It's just not golf


If this is where golf is headed who would want to play the game? It's a question you have to ask after the playing of the first two majors of the year.

Cringing at the carnage that passed as the US Open at Oakmont you had to wonder whether the worthies of golf administration were in a permanent whisky haze or just completely loony.

It was Sandy Tatum, chairman of the championship committee who presided over the “Massacre at Winged Foot” in 1974, who famously noted that the USGA was not trying to humiliate the best golfers in the world; it was trying to identify them.

There were snorts of derision then and 33 years later the USGA have still not got the balance right.

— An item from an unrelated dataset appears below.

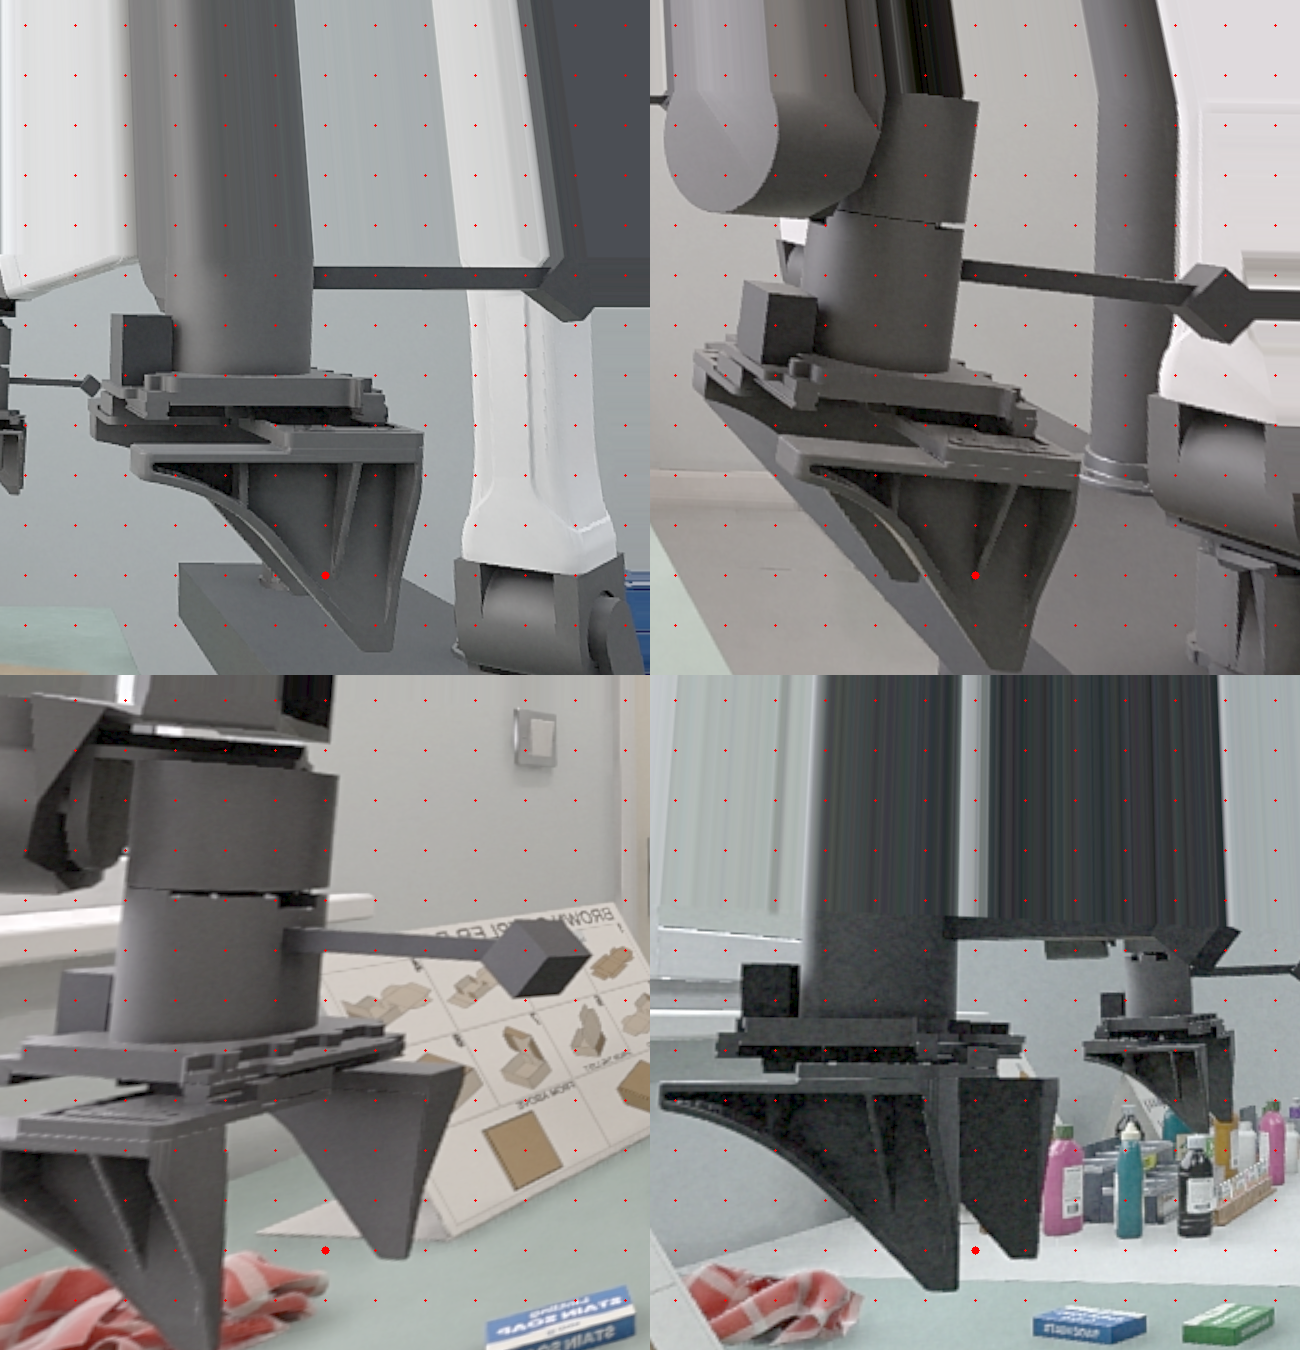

Remember the mess at Shinnecock Hills when they lost control of the greens and Oakmont was not much better.

For an organisation charged with promoting the game of golf, “run by golfers for the benefit of golfers” according to its own mission statement, the USGA certainly seems to be out of touch with what the vast majority of golfers would deem a fair challenge.

Officials will doubtless puff themselves up and point to the fact that two former champions, Tiger Woods and Jim Furyk, finished joint second but remain oblivious to the fact that they produced a winner and, in Bubba Watson, a strong challenger who cast caution to the wind and simply relied on their great length and strength to rip the ball out of the rough with short irons.

Oakmont was everything but a course for the purist – because the element of luck was weighted too heavily.

The sad fact is that instead of taking control of and governing the distance explosion the USGA has responded by producing horribly tricked-up courses for the US Open.

This is also true for the green-coated Gods of Augusta who have ruined one of the great sporting arenas of the world. Augusta National used to be unique – beautiful setting, unbelievable condition, super-slick greens and stirring contests involving players trying to beat the course with birdies and eagles rather than trying to survive it as though it was some military punishment drill.

And the US PGA is no better with even the professionals seeming to have settled into a mindset that for a player to beat par is to ghastly too contemplate – especially with the way grass is allowed to become so long near the edges of greens that the skill of the great pitchers and chippers is all but eliminated.

Fortunately the British Open still goes to links courses, with all the variation and adaptation that requires, while the Royal & Ancient, to its great credit, responded positively when it did mess up at Carnoustie in 1999 by acknowledging that man should not tamper too much with nature.

My contention, which I have often put forward at recent Nedbank Challenges, is that most golfers prefer to see how well the great players can play rather than watching them reduced to hackers.

Pardon me if I’m wrong, but are we not meant to play for fun?